FRENTE A LA CATÁSTROFE

 


Fuente: FM Alba. Salta.

FRENTE A LA CATÁSTROFE

Después de aquellos terribles hechos no quise volver a la facultad. Mejor dicho, no pude volver por un tiempo porque la ciudad quedó dividida en dos. El aluvión me había doblegado. Una masa de agua barrosa, que transportaba árboles arrancados a las orillas y rocas de todos tamaños, había bajado por el cauce del río Tartagal destruyendo todo a su paso.

Todo se lo había llevado el torrente en pocos minutos. La naturaleza había vencido al hombre no solo por las lluvias torrenciales, sino por una causa precedente: la deforestación aguas arriba de las laderas de las sierras Subandinas, con el fin económico de obtener más campos para el cultivo.

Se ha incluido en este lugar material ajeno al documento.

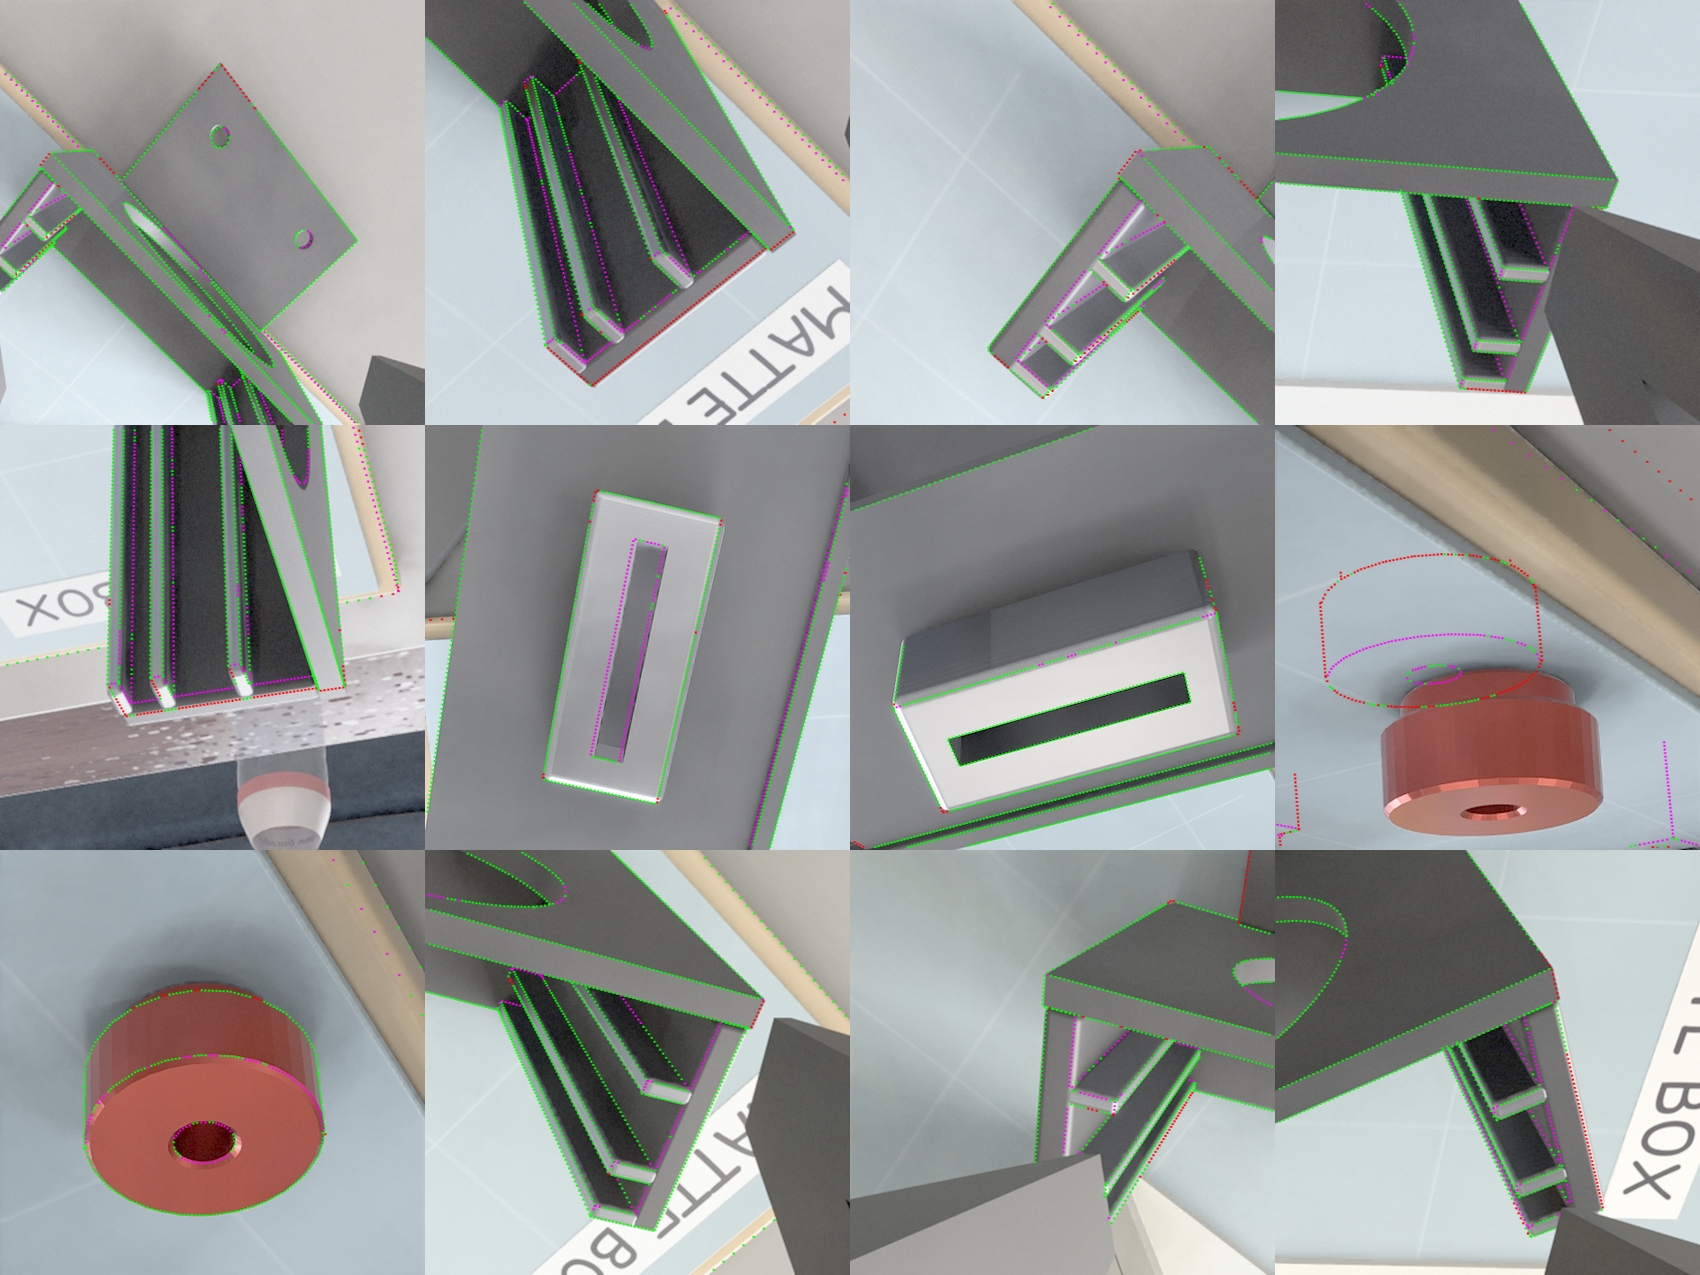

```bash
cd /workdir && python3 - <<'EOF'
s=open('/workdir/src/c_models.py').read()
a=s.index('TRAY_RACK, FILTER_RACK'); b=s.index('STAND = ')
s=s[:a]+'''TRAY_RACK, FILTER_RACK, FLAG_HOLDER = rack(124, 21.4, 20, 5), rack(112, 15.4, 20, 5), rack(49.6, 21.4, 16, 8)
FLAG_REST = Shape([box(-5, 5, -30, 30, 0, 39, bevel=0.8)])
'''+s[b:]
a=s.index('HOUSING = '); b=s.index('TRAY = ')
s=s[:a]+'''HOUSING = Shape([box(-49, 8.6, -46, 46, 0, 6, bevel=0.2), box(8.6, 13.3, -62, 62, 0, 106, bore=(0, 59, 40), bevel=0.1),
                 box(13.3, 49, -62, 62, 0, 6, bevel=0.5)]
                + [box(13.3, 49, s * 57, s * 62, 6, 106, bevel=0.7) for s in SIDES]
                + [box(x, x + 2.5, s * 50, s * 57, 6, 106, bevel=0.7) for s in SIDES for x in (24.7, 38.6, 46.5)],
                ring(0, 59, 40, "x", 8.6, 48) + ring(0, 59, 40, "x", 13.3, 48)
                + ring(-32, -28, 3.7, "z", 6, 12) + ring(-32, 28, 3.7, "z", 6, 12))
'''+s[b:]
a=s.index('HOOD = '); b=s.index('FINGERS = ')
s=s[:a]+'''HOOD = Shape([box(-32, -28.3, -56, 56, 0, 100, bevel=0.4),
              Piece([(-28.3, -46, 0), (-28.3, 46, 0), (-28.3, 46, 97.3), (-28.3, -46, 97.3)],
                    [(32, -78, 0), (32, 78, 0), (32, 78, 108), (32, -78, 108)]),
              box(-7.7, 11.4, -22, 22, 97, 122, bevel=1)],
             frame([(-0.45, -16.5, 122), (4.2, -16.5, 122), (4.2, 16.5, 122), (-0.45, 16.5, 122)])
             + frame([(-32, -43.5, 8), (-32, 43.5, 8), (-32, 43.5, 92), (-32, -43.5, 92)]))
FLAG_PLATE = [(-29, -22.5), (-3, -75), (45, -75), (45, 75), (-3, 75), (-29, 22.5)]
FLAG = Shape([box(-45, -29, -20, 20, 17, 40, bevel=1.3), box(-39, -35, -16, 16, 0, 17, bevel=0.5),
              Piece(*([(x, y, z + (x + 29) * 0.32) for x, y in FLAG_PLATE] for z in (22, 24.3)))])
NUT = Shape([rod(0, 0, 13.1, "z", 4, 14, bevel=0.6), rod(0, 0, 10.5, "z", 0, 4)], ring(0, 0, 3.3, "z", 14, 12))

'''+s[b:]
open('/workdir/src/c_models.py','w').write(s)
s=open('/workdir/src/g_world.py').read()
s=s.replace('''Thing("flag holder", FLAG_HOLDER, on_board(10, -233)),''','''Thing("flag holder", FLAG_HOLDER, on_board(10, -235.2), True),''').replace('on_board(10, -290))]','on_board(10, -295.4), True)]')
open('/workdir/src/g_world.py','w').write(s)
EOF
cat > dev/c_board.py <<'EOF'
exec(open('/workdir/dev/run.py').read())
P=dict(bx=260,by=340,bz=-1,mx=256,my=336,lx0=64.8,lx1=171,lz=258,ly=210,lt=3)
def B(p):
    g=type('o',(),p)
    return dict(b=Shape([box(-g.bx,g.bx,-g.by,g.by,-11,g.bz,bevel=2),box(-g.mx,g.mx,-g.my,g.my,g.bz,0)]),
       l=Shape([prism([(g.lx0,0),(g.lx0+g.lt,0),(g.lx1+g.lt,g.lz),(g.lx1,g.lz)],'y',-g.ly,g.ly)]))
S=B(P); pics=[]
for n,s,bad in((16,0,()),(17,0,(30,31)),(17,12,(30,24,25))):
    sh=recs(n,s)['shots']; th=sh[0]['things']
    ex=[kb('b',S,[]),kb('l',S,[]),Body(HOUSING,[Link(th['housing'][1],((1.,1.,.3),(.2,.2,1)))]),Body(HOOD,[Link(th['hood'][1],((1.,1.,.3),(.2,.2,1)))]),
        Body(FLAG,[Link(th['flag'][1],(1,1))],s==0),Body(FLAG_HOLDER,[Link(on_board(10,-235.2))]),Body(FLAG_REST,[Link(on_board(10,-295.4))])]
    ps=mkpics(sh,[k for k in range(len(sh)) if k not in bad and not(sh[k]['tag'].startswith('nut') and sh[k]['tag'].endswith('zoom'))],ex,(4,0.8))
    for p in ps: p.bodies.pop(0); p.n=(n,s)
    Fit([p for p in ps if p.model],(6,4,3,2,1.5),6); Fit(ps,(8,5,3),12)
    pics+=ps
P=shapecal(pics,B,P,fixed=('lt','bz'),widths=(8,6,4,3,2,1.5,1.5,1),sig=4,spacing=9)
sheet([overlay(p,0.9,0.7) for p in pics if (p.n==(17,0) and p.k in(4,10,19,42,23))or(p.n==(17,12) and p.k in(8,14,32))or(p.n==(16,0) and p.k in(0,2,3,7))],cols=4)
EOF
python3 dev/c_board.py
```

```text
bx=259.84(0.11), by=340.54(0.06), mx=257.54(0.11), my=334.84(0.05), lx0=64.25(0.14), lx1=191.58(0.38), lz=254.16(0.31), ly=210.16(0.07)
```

Mi espíritu quedó abatido por el recuerdo imborrable del desastre. No podía olvidarme de los muertos y desaparecidos; la destrucción de viviendas; la experiencia de extrema vulnerabilidad de la vida. Mi familia, productora de maíz, zapallo, sandía y poroto, no había sufrido el devastador fenómeno en el pequeño terruño que habitaba en las afueras de la ciudad del lado opuesto a las serranías. Sin embargo, compartía el consternado sentir de los habitantes locales, destruido como los hierros retorcidos del antiguo puente ferroviario que cruzaba el río. Se temía por nuevas lluvias y sus consecuencias. Tartagal había quedado sesgada por un acantilado construido por el alud desbocado que la había cortado como si fuera una masa delgada y blanda de harina y agua.

 

El día de la catástrofe me desperté como siempre, me arreglé bien, le di agua y comida al gatito y partí. En el momento del alud yo caminaba por la diagonal Moreno hacia la ruta treinta y cuatro para tomar el micro que me llevaría al sector norte donde estaba la facultad. Había empezado hacía poco la carrera de enfermería, orgullosa de ser la primera universitaria de la familia.

En unos minutos más debería cruzar el puente para alcanzar la zona septentrional de la ciudad. En cambio, al escuchar el estruendo, volví sobre mis pasos y comencé a correr con desesperación hacia el albergue juvenil donde residía. Esperaba lo peor. No recabé en que el siniestro se canalizaría como una cuña a lo largo del lecho fluvial unas cuadras arriba. Había escuchado una especie de trueno que me condujo a huir en sentido contrario al que me dirigía. La gente corría y gritaba con desesperación al presenciar el desastre. Ya había sucedido en 2006.

Llegué al hospedaje con el corazón en la boca y advertí que no había nadie. Mis compañeros de residencia se habían ido seguramente a ver qué pasaba a pocas cuadras.

Yo me quedé sola con mi desesperación a cuestas. Entonces solo atiné a pensar en lo más cercano, en la criatura más frágil: el pequeño gatito que se había instalado en la residencia hacía unos meses, cruzando la tapia de la casa vecina. Cuando llegué no pensé en nada más. Lo busqué por todos lados. En la cocina, en el baño, en todas las habitaciones, en cada rincón. Llorando lo buscaba. En ese instante pensé en el gato más que en toda la desgracia que estaba ocurriendo. Así fue como me concentré caprichosamente en el ser más débil en las circunstancias que se estaban viviendo.

Lo encontré en mi habitación, debajo de la cama. Lo agarré con delicadeza y me quedé abrazada a él. Sentí su pelaje suave hasta que un tibio ronroneo terminó por contener mi corazón que minutos antes latía con una fuerza descomunal.

Al día siguiente supe con detalle las tremendas circunstancias sucedidas durante el aluvión del 9 de febrero de 2009 en mi querida Tartagal.